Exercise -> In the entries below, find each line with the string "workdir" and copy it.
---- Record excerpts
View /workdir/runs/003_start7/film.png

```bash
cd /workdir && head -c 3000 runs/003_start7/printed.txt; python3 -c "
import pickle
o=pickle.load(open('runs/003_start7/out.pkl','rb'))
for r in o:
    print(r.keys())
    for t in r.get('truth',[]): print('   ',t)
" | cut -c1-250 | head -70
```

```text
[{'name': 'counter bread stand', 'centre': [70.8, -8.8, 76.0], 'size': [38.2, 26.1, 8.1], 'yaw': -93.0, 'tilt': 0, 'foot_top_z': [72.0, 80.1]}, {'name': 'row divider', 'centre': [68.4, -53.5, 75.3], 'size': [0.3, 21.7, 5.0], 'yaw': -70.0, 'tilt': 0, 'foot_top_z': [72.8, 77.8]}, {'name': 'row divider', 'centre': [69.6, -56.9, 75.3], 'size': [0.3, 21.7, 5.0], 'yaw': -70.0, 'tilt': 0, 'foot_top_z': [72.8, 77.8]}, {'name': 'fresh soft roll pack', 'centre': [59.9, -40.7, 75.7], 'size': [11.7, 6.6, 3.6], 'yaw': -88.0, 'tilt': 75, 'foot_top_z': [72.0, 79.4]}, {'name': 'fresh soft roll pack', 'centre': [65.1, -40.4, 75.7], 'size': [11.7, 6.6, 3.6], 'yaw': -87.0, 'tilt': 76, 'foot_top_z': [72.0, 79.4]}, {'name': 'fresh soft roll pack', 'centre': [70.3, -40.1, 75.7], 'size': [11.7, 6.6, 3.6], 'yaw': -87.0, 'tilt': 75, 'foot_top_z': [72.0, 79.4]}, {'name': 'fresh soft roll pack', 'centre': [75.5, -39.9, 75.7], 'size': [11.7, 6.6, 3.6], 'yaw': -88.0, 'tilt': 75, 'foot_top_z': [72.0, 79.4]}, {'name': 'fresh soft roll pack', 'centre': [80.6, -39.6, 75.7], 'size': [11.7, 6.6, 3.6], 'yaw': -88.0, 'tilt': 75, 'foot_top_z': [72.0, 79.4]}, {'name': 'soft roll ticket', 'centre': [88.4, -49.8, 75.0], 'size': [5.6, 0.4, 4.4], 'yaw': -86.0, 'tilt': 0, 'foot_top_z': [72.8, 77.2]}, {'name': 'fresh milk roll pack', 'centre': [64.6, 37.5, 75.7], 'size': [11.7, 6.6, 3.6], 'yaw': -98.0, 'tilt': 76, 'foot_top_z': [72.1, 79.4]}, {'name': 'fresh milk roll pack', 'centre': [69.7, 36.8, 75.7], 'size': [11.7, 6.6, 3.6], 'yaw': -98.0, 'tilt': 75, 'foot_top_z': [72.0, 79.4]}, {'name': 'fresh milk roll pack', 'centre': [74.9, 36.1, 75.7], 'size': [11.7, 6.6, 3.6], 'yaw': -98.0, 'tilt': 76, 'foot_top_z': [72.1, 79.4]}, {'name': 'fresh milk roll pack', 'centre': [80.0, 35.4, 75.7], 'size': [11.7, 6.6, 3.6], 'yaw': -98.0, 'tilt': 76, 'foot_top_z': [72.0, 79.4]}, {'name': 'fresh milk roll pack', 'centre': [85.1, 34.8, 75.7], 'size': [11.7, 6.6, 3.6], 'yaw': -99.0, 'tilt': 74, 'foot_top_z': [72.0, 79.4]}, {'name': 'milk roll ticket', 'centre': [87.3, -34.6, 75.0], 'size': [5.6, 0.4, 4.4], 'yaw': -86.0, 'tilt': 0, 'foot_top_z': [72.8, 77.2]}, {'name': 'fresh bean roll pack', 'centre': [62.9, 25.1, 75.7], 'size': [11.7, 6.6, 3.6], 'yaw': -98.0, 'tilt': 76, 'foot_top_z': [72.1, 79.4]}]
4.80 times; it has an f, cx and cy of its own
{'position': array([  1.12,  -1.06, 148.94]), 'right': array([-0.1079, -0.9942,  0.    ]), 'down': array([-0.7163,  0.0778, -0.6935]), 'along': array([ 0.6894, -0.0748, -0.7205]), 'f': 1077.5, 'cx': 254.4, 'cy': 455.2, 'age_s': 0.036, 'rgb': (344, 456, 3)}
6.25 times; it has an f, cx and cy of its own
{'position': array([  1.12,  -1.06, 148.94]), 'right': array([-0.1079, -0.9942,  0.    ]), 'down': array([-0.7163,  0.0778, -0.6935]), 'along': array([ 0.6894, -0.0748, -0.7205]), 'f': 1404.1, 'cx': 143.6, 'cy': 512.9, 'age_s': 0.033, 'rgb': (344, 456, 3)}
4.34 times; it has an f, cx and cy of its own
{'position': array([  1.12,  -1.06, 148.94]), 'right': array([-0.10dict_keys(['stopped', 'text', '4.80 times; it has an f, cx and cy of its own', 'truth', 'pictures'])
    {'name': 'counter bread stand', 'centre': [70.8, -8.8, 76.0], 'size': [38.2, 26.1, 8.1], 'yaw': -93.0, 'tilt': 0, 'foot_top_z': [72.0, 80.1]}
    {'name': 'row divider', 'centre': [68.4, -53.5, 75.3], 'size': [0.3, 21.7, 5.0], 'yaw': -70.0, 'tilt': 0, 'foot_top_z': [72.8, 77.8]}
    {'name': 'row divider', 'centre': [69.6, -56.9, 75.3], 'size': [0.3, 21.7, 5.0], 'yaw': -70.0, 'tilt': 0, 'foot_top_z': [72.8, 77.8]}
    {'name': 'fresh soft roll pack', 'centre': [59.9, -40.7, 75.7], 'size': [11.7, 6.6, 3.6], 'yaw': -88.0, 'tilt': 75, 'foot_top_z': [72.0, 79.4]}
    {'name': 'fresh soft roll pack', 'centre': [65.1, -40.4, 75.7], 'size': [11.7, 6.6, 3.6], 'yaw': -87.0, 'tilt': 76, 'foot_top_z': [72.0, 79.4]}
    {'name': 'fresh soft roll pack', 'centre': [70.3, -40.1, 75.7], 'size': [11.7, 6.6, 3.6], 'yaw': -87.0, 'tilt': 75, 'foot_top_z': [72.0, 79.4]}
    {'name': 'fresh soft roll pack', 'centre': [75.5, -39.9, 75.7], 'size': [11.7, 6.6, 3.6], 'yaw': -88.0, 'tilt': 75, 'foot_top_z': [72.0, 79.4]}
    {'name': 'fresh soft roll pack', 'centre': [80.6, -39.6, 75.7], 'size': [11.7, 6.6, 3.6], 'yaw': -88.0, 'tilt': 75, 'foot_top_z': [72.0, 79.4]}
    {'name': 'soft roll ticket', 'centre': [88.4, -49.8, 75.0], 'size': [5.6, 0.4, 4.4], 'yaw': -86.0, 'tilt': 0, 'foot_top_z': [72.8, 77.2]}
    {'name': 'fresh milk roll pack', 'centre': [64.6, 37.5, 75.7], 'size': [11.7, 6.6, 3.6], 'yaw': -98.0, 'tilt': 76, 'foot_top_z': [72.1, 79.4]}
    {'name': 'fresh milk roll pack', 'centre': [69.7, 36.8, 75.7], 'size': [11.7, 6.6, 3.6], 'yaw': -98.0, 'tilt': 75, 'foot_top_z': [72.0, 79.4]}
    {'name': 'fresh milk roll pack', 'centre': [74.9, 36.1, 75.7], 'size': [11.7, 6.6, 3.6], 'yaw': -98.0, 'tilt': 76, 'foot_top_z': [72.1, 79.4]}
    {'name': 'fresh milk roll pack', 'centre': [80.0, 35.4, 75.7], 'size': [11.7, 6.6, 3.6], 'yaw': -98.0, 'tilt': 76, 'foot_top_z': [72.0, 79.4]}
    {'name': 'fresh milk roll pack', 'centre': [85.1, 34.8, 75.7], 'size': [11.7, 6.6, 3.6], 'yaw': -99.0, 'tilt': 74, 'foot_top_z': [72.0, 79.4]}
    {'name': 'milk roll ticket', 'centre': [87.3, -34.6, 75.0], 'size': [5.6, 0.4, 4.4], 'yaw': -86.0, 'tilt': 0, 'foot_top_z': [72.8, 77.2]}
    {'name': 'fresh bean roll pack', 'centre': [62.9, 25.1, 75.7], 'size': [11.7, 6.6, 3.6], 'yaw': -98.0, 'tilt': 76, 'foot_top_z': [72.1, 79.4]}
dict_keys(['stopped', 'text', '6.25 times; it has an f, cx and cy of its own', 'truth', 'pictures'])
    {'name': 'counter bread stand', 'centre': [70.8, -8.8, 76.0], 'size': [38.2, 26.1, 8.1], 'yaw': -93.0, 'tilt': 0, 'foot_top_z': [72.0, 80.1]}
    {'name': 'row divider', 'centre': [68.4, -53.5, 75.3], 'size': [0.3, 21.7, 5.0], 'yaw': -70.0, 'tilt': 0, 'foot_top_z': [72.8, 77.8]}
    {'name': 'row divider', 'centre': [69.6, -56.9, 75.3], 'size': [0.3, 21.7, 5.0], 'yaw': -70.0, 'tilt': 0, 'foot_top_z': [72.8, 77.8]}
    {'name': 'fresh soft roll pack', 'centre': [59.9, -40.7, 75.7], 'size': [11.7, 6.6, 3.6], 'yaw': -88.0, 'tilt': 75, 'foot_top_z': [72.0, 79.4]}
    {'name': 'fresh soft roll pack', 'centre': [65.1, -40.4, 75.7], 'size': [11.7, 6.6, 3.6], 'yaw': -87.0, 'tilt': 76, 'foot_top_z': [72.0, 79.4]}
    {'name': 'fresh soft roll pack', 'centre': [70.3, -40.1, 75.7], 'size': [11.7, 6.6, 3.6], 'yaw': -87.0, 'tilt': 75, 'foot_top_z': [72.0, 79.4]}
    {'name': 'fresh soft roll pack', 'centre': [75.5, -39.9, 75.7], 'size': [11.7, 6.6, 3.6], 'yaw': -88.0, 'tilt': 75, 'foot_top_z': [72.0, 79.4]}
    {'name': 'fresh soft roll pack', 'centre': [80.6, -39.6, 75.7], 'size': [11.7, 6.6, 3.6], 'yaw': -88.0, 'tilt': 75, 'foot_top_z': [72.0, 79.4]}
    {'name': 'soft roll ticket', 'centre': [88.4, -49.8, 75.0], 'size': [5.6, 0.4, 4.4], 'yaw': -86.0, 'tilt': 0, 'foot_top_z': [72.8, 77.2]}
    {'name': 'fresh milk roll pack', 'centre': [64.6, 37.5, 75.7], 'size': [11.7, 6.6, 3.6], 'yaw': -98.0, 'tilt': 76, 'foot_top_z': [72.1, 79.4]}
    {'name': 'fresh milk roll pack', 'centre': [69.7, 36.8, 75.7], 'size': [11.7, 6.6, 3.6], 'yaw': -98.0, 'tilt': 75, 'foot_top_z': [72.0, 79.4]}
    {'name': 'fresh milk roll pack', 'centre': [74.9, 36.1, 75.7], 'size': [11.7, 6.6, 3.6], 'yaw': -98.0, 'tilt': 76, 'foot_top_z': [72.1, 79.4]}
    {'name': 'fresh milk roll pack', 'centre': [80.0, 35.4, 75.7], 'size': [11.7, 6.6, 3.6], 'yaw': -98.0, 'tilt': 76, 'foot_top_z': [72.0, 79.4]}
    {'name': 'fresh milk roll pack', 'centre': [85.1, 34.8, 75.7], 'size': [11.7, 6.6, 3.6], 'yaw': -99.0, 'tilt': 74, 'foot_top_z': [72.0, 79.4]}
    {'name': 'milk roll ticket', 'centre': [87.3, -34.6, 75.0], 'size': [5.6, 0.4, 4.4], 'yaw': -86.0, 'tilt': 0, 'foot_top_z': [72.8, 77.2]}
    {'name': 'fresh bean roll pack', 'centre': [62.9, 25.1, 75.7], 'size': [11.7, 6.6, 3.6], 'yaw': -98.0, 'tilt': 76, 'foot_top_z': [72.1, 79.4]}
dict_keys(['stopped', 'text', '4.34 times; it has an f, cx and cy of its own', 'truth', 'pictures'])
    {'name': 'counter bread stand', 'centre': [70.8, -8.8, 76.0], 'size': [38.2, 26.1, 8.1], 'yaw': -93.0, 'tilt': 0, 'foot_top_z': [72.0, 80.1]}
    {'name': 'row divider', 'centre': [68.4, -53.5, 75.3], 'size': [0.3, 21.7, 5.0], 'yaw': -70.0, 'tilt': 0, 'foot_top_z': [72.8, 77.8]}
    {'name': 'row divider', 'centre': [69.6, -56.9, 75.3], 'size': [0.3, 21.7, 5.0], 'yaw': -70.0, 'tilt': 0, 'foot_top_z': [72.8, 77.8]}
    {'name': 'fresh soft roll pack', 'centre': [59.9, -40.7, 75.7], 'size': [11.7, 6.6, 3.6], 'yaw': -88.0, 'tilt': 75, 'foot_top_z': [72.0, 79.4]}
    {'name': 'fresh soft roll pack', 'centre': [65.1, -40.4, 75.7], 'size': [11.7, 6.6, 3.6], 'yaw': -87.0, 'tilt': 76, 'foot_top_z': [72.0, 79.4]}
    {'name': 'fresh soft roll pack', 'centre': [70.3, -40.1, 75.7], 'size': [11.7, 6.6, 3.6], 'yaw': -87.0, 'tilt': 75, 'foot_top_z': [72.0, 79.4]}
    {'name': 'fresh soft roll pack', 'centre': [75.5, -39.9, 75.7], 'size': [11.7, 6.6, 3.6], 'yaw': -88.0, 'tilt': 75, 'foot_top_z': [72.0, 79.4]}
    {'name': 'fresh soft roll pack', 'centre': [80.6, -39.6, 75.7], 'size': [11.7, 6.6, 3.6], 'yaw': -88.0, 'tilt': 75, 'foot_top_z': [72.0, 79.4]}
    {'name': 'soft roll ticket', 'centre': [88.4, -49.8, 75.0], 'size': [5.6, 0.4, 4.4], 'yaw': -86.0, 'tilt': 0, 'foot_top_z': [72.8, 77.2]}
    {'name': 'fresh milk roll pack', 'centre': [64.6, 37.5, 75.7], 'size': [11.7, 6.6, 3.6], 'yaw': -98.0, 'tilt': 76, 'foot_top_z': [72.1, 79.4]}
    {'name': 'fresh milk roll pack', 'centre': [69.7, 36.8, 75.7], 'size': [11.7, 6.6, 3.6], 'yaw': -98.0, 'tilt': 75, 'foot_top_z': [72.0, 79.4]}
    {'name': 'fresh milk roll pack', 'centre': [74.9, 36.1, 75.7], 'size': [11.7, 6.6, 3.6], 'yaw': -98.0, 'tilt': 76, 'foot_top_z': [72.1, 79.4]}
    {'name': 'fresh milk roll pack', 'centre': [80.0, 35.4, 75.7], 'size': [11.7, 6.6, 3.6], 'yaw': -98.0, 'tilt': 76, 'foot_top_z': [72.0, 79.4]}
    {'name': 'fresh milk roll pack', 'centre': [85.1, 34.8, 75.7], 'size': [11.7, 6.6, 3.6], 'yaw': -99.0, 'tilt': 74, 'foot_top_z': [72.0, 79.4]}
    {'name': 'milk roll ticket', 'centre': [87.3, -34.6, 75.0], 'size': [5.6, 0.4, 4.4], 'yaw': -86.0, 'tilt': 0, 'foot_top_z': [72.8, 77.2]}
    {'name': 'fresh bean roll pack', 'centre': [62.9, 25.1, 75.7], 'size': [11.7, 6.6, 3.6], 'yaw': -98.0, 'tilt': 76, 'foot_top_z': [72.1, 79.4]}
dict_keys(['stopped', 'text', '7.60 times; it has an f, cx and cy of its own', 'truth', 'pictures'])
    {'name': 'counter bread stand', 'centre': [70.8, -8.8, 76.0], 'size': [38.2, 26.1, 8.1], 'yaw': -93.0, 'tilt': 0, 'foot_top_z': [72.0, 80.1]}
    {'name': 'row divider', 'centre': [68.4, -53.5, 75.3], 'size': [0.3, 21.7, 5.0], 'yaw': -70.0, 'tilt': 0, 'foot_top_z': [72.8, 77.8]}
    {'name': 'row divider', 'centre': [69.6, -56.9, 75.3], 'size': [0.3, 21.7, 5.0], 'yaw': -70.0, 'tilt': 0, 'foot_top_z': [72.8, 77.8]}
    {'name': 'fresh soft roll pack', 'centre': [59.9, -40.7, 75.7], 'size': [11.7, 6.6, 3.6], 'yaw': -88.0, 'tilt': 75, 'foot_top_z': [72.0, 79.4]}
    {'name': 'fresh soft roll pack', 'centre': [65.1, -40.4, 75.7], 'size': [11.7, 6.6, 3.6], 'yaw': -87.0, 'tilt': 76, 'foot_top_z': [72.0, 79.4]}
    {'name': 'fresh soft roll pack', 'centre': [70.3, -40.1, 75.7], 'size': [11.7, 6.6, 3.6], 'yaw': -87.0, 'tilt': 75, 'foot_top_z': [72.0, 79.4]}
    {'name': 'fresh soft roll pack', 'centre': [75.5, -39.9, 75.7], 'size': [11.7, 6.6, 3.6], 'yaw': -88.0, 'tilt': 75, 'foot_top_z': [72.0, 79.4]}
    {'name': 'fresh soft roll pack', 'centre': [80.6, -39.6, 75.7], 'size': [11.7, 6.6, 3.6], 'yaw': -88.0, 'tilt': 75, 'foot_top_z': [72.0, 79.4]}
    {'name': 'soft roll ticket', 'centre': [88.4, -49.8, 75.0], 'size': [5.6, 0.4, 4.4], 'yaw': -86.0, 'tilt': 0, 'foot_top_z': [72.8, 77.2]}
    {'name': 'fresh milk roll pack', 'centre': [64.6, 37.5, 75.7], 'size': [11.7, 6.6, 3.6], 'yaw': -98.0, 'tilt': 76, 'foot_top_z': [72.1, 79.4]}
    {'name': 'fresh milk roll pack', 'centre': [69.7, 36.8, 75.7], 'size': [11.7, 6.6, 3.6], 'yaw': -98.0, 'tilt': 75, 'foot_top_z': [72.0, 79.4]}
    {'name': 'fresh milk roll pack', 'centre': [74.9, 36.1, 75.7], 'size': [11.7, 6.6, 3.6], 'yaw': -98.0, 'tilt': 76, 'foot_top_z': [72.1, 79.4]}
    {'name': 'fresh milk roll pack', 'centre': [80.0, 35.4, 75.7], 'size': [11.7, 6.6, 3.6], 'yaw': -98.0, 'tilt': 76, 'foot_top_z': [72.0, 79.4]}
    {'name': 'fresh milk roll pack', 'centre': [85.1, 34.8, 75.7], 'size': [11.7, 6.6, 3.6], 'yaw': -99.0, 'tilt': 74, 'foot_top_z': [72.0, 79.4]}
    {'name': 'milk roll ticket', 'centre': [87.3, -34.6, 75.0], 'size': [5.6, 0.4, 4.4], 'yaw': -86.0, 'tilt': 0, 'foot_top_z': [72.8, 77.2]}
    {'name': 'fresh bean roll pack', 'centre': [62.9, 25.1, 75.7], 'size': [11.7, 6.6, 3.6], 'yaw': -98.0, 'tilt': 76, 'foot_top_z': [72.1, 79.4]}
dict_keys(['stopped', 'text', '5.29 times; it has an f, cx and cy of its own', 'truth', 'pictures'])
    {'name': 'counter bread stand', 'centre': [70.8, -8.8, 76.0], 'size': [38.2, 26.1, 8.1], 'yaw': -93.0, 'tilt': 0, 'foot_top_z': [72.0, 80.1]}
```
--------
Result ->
View /workdir/runs/003_start7/film.png
cd /workdir && head -c 3000 runs/003_start7/printed.txt; python3 -c "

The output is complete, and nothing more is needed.